Néanmoins, la plupart croient reconnaître le pigeon. Cela cadrerait bien avec les dessins des pigeons que, dans plusieurs sites (par exemple dans le sanctuaire gallo-romain de Beire-le-Châtel, près de Dijon), on a trouvé sous les offrandes consacrées.


Les traits de la divinité sont tout aussi vagues ; c’est en général un dieu, mais qui est soit vieux, soit jeune ; c’est rarement une déesse.
Si les oiseaux sont des pigeons, on est tenté, à cause de la fonction de cet animal dans l’antiquité classique, de penser à quelque dieu de la fécondité. Toutain déjà cherchait à le rapprocher des génies de la croissance, des sources et des lacs.

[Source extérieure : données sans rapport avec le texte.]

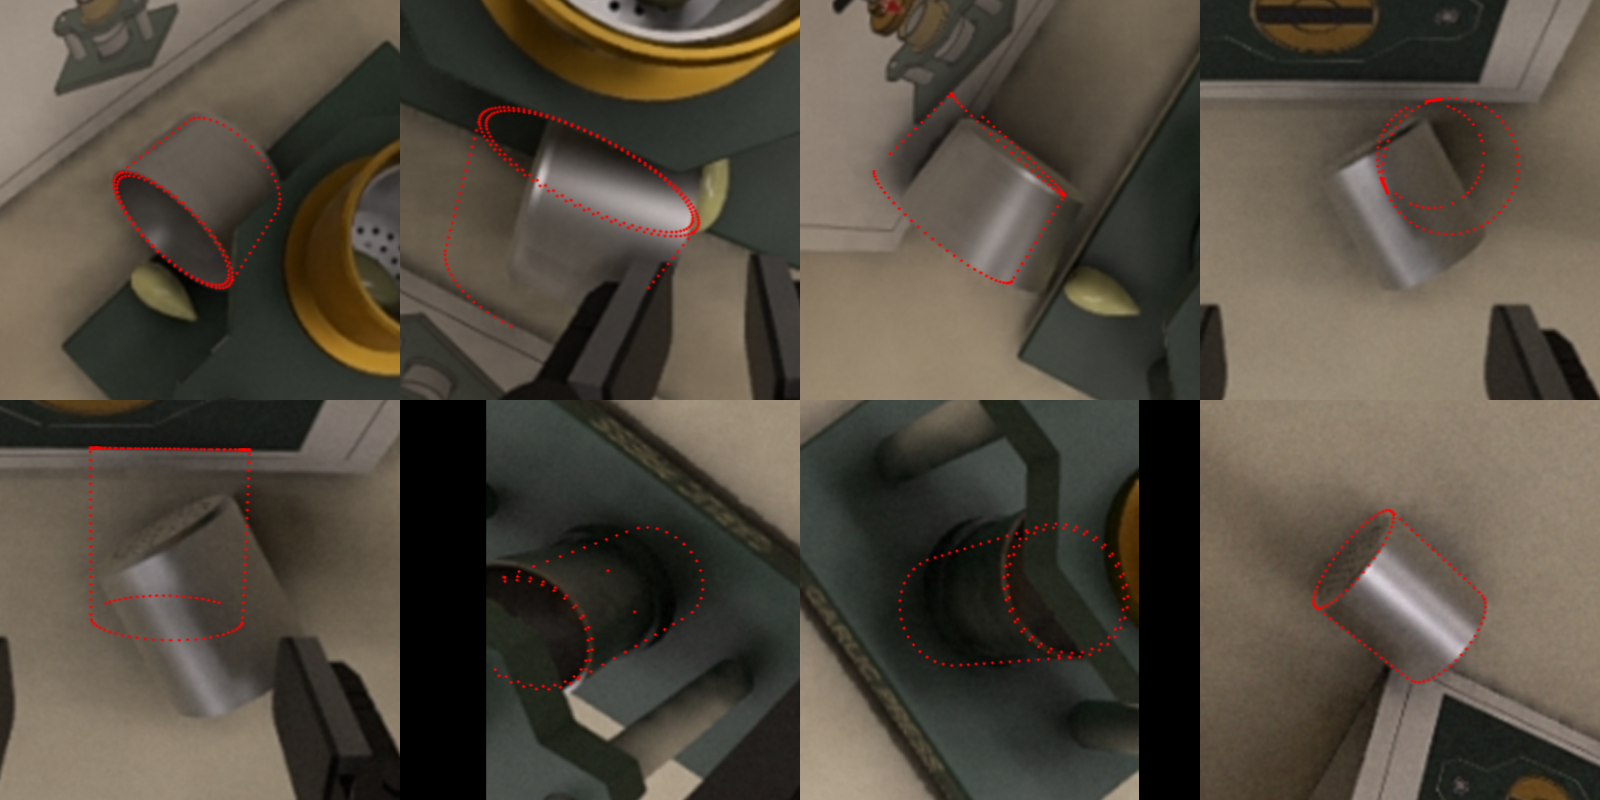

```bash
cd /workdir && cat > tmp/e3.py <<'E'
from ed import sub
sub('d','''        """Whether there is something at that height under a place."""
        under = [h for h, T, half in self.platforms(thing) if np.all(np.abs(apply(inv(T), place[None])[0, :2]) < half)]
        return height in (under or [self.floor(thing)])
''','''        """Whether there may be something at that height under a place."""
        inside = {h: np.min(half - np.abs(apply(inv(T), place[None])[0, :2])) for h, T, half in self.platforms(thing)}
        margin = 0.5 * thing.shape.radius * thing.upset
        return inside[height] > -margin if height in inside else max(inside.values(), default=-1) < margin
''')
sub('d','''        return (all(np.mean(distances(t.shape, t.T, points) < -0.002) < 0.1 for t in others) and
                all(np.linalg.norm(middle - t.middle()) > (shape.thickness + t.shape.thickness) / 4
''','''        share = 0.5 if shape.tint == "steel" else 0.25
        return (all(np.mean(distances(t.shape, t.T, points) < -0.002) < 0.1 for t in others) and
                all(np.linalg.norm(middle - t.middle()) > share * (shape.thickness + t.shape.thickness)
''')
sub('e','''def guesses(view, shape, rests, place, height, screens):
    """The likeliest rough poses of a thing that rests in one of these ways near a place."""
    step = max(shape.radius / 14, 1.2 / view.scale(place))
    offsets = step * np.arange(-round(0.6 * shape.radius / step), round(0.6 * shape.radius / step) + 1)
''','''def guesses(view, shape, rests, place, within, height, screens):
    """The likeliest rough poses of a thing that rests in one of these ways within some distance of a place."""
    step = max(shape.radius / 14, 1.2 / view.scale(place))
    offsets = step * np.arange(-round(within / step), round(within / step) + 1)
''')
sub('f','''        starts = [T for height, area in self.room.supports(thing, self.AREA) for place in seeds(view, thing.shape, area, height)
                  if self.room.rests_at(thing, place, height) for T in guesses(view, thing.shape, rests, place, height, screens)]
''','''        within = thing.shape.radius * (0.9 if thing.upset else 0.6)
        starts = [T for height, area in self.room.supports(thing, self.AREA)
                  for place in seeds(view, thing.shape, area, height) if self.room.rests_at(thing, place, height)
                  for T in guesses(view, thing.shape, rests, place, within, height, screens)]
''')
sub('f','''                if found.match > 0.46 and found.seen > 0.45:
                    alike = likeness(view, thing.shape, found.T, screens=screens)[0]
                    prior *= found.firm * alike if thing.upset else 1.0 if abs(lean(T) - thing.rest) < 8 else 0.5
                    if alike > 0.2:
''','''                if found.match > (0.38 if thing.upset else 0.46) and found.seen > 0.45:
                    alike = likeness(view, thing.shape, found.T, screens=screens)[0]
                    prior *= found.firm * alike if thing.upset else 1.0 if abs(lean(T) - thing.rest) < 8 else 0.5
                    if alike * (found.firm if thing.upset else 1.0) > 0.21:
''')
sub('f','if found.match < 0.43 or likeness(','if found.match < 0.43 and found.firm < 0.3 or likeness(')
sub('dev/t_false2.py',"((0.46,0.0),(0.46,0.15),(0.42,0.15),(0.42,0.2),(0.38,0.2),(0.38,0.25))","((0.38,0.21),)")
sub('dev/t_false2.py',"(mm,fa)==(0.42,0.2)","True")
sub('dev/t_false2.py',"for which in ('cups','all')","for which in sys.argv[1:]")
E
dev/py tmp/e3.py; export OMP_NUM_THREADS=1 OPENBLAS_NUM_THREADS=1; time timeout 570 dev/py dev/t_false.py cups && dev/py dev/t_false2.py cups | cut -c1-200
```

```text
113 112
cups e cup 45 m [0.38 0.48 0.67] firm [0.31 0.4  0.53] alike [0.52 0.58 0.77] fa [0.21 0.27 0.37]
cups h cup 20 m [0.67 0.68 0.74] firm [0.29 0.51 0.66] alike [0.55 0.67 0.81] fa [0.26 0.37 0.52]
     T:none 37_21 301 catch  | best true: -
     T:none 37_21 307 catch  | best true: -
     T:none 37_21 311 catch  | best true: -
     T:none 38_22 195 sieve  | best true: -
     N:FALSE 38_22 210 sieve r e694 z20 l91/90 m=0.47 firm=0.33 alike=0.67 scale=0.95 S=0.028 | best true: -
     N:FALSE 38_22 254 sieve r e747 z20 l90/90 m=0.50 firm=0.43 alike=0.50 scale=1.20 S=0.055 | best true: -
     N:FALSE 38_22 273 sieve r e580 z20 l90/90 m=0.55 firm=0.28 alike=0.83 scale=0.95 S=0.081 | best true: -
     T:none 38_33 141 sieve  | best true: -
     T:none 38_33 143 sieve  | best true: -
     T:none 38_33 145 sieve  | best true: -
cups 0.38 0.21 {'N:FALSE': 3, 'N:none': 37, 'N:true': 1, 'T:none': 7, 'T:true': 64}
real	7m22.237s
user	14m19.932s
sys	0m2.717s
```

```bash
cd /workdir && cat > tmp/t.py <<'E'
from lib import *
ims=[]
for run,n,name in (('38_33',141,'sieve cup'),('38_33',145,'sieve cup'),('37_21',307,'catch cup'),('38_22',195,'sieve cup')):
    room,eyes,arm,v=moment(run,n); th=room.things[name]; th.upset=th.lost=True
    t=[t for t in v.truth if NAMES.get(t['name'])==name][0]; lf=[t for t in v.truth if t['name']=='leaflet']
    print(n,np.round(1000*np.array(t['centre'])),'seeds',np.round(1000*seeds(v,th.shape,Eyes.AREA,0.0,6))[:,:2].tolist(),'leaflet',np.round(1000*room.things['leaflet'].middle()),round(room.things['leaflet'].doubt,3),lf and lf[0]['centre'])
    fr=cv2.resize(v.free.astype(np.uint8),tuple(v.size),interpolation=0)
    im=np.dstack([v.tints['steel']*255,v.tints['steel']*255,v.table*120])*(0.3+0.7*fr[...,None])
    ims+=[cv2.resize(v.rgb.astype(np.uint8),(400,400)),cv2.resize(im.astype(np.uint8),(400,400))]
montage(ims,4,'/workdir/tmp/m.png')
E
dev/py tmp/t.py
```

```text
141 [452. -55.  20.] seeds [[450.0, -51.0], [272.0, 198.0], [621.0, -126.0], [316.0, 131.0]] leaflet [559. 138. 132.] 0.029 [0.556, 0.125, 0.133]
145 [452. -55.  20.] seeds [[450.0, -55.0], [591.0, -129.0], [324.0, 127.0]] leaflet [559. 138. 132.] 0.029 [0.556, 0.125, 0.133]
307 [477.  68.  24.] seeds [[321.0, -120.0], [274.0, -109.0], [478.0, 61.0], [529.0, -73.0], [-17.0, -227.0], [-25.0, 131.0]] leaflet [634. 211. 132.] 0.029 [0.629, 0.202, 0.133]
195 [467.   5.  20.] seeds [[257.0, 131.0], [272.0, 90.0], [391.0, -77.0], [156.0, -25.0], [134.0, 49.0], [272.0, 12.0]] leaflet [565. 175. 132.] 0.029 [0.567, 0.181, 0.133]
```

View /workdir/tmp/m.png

Mais cela n’explique pas pourquoi les oiseaux tournent le bec vers l’oreille du dieu. Est-ce fortuit ? P. M. Duval, qui croit, lui aussi, plus à des pigeons qu’à des corbeaux, se demande, sans en être sûr, si ce ne seraient pas des oiseaux oraculaires. Les colombes de Dodone le feraient croire. Mais est-il si sûr qu’il faille tabler sur des pigeons ? Ne serait-il pas possible que, sous l’influence des modèles gréco-romains, la silhouette du pigeon ait remplacé celle du corbeau ? Il y a en tout cas des exemplaires qui peuvent s’appeler corbeau autant que pigeon. W. Deonna rappelle le monument de Saarburg, sur lequel la déesse Nantosuelta tient dans sa main gauche une maison miniature sur laquelle perche un corbeau. Certes il n’est pas légitime de tirer de cette image des conclusions sur la nature du dieu aux deux oiseaux, mais il est hors de doute que le corbeau également était pour les Gaulois un animal sacré.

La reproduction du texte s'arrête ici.